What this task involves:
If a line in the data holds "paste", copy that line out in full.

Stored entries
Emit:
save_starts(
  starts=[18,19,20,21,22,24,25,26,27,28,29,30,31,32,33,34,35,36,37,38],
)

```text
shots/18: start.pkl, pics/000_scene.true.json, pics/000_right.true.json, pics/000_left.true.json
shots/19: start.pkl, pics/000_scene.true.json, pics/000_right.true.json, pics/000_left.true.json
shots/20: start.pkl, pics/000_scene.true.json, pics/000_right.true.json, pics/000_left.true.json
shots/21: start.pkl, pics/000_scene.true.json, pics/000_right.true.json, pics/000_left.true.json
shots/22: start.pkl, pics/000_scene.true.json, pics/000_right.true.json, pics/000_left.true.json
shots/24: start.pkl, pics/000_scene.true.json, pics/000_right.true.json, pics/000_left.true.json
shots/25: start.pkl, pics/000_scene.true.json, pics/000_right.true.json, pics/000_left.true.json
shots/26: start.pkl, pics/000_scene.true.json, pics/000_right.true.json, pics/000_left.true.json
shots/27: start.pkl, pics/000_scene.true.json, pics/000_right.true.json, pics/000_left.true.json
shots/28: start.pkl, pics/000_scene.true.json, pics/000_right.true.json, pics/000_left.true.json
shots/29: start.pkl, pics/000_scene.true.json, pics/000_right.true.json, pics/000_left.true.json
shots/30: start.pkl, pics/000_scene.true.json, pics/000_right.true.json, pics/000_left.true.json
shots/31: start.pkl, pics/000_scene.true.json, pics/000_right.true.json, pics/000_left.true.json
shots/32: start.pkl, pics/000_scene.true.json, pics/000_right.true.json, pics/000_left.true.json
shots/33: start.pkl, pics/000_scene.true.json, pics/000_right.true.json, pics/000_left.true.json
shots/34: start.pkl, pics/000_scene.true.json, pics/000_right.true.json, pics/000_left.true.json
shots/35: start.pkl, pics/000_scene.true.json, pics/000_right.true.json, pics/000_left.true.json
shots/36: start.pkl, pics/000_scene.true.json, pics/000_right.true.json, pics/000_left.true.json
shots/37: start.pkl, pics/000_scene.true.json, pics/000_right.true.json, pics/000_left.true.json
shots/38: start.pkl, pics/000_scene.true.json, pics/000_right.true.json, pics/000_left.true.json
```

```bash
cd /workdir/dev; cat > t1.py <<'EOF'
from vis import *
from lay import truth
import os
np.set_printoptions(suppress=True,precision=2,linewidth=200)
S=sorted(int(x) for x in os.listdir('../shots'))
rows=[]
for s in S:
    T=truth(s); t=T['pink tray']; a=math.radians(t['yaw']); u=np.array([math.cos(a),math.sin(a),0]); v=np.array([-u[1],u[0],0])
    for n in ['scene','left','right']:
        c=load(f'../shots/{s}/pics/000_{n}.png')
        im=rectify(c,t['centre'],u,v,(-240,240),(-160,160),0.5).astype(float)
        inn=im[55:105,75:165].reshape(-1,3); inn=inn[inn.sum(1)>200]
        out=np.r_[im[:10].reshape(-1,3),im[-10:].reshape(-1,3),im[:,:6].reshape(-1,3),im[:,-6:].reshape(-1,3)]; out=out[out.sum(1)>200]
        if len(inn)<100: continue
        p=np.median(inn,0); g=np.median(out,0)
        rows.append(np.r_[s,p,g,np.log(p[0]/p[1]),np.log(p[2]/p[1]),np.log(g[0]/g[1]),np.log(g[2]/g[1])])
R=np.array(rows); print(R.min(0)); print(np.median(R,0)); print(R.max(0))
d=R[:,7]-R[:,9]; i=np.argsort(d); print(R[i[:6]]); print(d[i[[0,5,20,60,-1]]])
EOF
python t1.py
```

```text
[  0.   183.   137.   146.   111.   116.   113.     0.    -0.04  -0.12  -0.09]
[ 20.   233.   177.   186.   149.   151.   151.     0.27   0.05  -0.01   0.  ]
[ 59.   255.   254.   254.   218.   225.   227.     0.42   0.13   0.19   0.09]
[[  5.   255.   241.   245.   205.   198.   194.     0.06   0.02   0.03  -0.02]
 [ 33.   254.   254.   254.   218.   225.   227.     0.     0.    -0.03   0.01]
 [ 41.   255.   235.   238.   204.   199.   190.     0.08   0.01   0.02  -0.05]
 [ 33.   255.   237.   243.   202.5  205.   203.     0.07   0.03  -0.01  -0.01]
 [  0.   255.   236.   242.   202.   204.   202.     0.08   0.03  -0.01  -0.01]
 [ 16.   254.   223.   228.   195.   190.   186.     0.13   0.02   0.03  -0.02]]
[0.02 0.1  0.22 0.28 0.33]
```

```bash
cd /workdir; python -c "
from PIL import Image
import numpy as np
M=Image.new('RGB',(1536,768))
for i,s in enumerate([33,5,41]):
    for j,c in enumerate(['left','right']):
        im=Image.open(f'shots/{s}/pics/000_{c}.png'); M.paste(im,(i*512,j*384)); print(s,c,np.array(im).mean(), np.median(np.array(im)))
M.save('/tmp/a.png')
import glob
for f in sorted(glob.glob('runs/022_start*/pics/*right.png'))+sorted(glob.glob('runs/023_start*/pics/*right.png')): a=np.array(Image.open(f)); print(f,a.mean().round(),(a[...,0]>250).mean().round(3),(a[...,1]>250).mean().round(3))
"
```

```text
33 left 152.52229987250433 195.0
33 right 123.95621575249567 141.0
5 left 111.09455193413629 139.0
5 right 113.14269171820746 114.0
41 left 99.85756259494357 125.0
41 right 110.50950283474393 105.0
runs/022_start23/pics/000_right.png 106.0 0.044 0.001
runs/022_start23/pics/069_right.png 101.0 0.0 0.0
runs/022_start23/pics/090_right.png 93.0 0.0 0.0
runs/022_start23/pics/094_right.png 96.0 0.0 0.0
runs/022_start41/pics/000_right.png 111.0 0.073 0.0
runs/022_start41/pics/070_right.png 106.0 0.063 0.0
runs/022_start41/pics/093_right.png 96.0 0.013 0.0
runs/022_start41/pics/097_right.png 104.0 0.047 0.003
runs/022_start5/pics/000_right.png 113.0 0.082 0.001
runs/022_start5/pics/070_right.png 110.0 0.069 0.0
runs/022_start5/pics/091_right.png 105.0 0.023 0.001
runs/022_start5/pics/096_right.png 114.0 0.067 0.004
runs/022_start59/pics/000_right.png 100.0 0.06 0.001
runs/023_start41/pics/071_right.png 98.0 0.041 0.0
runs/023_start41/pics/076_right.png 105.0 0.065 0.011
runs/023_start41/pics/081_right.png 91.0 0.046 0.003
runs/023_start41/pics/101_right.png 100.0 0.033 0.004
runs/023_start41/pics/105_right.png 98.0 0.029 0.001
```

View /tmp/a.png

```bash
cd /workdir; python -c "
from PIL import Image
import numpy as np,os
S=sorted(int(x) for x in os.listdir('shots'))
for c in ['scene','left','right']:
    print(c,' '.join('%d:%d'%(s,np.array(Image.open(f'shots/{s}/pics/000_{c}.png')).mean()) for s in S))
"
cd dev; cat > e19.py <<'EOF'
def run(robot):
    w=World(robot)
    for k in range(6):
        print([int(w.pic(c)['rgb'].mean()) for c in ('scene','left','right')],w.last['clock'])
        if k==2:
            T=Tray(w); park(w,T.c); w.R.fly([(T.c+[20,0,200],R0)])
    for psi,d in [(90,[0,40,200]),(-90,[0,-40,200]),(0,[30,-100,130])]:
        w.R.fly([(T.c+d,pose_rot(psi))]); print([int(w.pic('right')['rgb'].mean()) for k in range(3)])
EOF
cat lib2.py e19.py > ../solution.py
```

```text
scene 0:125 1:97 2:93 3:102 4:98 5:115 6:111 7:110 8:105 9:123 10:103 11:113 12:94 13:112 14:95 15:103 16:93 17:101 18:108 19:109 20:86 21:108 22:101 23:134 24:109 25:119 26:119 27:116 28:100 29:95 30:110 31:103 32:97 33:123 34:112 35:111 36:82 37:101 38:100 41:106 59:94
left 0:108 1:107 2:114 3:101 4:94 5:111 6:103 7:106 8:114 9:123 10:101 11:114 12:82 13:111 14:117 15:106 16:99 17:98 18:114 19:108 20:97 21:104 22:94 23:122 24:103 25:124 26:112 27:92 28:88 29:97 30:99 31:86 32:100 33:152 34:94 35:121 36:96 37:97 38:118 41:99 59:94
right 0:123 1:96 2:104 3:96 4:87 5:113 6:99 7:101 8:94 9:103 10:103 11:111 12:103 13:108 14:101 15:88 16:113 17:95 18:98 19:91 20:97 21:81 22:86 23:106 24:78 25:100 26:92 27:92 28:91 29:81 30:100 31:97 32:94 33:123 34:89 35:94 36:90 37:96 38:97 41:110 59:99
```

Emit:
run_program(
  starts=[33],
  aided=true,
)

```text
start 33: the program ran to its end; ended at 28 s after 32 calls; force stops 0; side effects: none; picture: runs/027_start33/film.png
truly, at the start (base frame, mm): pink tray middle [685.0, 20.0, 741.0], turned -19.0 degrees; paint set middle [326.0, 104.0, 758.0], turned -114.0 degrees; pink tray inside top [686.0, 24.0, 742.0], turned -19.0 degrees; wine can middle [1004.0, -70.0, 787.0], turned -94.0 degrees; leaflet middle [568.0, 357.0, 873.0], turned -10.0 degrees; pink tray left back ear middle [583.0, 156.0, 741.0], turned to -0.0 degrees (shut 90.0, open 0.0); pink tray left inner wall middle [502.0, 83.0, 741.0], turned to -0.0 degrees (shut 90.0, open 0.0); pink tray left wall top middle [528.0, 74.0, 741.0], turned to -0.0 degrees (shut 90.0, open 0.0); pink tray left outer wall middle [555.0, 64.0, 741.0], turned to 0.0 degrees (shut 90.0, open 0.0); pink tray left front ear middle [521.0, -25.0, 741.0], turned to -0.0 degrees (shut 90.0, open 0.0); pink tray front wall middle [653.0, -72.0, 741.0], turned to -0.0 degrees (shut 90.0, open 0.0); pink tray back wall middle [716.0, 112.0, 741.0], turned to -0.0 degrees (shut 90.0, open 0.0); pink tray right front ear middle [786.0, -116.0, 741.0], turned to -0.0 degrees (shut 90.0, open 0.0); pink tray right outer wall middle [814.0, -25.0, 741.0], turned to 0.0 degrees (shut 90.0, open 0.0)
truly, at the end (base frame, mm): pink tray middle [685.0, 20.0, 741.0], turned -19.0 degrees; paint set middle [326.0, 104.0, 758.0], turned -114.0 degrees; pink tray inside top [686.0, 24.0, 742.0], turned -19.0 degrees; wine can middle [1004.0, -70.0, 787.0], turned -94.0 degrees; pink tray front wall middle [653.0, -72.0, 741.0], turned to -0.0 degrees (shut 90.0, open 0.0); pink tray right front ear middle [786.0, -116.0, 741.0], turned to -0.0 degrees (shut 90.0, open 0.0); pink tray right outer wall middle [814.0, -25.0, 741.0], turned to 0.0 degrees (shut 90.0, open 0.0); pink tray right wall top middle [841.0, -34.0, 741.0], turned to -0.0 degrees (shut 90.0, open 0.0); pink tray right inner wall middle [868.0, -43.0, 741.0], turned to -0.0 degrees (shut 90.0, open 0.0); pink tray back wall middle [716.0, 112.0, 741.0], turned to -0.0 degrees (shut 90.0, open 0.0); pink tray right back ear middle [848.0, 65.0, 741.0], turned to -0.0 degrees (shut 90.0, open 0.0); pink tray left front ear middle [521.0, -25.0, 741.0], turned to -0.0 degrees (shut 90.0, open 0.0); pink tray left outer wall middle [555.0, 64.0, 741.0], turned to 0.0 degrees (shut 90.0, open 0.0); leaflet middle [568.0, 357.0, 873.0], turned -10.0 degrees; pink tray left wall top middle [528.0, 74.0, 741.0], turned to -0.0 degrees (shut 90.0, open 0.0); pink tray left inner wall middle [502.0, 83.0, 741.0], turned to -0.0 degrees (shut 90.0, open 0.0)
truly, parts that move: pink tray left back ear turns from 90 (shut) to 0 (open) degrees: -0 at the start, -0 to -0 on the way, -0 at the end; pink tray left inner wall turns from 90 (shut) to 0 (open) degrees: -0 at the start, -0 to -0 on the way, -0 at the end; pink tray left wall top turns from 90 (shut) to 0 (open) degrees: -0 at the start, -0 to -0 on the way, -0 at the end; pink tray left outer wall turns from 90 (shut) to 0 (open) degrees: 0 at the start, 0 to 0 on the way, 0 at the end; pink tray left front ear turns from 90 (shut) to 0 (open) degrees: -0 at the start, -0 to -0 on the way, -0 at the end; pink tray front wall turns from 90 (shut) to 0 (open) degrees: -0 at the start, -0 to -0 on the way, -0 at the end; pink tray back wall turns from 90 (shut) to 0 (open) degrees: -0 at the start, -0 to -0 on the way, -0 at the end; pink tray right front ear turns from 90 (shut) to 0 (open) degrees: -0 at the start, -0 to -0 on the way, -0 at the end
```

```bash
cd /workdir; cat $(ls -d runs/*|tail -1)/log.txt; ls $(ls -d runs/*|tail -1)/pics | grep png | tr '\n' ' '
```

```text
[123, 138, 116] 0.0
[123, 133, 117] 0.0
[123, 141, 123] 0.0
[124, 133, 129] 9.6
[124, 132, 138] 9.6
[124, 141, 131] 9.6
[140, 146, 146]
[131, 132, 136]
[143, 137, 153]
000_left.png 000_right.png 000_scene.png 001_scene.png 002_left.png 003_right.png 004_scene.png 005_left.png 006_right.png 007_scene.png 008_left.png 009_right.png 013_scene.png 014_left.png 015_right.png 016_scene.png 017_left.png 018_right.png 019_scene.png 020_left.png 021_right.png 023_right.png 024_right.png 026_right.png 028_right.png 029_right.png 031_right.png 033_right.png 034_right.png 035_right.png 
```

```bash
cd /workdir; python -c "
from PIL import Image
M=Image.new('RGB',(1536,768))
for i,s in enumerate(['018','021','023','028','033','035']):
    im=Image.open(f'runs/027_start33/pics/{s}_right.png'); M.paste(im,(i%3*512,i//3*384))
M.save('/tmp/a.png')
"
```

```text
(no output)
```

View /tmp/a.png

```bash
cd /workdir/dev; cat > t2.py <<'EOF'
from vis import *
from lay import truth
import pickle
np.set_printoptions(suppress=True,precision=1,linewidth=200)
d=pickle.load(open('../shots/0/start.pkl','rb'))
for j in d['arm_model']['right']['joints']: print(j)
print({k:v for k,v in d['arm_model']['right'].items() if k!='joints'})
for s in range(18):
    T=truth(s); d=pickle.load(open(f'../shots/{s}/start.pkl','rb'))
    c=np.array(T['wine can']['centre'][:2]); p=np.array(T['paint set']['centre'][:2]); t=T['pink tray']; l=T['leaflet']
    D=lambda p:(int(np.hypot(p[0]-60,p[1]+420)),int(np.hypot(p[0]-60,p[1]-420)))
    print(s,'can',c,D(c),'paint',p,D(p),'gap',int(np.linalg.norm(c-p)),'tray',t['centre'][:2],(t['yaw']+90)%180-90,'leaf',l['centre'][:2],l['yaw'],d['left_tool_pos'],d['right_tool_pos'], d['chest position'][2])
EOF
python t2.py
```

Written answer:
        im=Image.open(f'shots/{s}/pics/000_{c}.png'); M.paste(im,(i*512,j*384)); print(s,c,np.array(im).mean(), np.median(np.array(im)))
    im=Image.open(f'runs/027_start33/pics/{s}_right.png'); M.paste(im,(i%3*512,i//3*384))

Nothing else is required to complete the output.